THE STATE OF SOUTH CAROLINA
In The Supreme Court
In the Matter of Kimla C. Johnson, Respondent.
Opinion No. 26555
Heard August 20, 2008 - Filed October 20, 2008
Lesley M. Coggiola, Disciplinary Counsel, and Barbara Seymour, Deputy Disciplinary Counsel, both of Columbia, for Office of Disciplinary Counsel.
Kimla C. Johnson, of Clinton, Maryland, pro se.
PER CURIAM: This is an attorney discipline case involving misconduct in three matters. The Commission on Lawyer Conduct Panel (Panel) unanimously recommended the following sanctions: (1) indefinite suspension; (2) respondent be required to pay the costs of the disciplinary proceedings; and (3) respondent make restitution to the Lawyers’ Fund for Client Protection (Fund) and to victims in the amounts set forth herein.
The Office of Disciplinary Counsel (ODC) appeals and argues that the facts and similar case law call for a harsher sanction. For the reasons stated below, we are not persuaded that we should deviate from the Panel’s recommendation. Therefore, we impose the recommended sanctions.
This proceeding involves three separate matters. An investigative panel authorized formal charges, which were then filed in April 2007. A hearing was held before the Panel in October 2007 and the report of the Panel was published in April 2008.
Respondent moved to South Carolina in 1990 and began practicing law in this state. Following the birth of her second child, respondent began practicing law with her husband. Her husband (Husband) was placed on interim suspension in August 1999 and a number of Husband’s clients elected for respondent to take over their cases.
Client A hired Husband to represent him in connection with an automobile collision that occurred in March 1999. Respondent took over representation of Client A when Husband was placed on interim suspension. In January 2000, respondent accepted a settlement offer on behalf of Client A in the amount of $40,000.00. Respondent did not disburse the proceeds of $26,667.67 to or on behalf of Client A, but instead used the funds for her own benefit and for the benefit of her law firm.
Respondent claimed that Client A agreed to loan the funds to her and Husband. However, respondent failed to produce any documentation proving the existence of the loan and the Panel found respondent’s testimony in this regard lacking in credibility. The findings of the Panel are entitled to great weight, particularly when the inferences drawn from the testimony in the record depend largely on the credibility of witnesses. In re Yarborough, 327 S.C. 161, 165, 488 S.E.2d 871, 873 (1997). Respondent stated to ODC that her financial records were destroyed, but testified at the hearing that this was not true.
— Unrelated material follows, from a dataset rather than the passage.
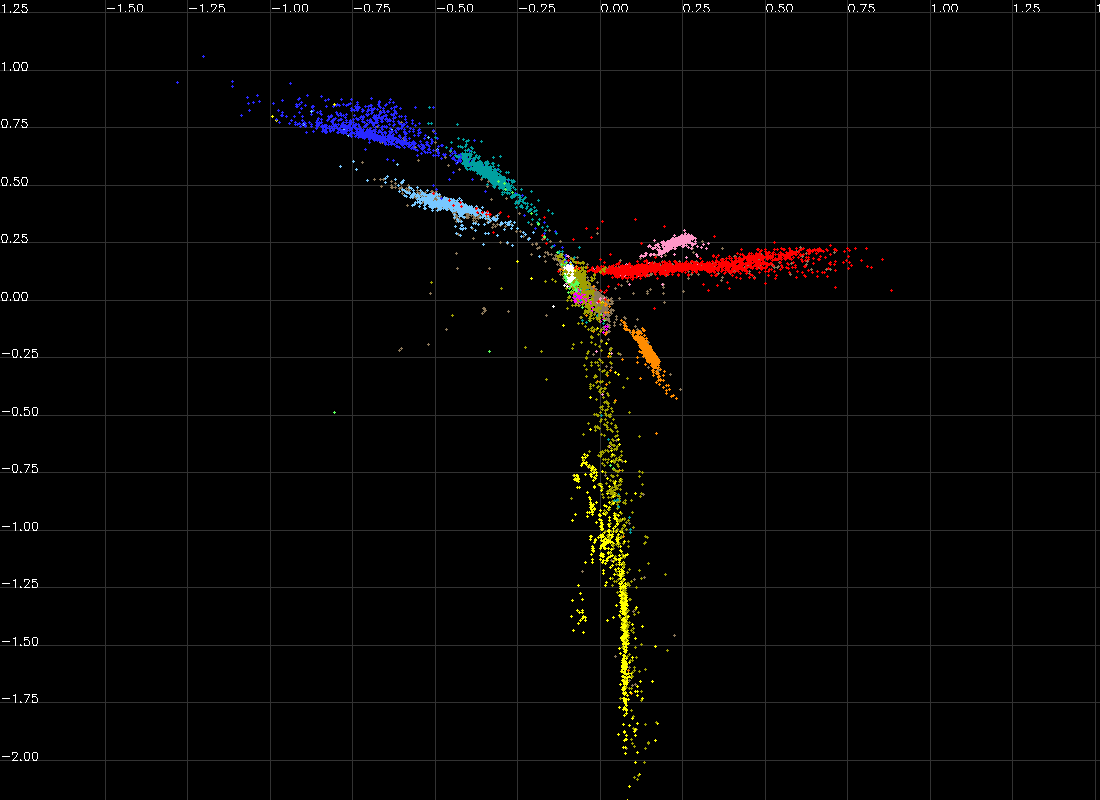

ODC presented evidence that respondent allowed Husband to communicate with Client A regarding settlement negotiations, and that respondent communicated with Husband about demand figures.
In November 1999, Client B hired respondent to represent her on a contingency basis in connection with claims arising out of an automobile collision. Respondent received settlement proceeds of $10,000.00 but did not place the proceeds in her client trust account. Respondent and Client B signed a settlement disbursement statement which provided that respondent would receive attorney’s fees and pay Client B’s medical providers from the proceeds. The remainder of the proceeds were to be paid to Client B. Respondent paid some of Client B’s medical bills and disbursed additional proceeds to Client B, yet $1,925.67 of the settlement funds designated to pay medical providers was neither paid to providers nor disbursed to Client B.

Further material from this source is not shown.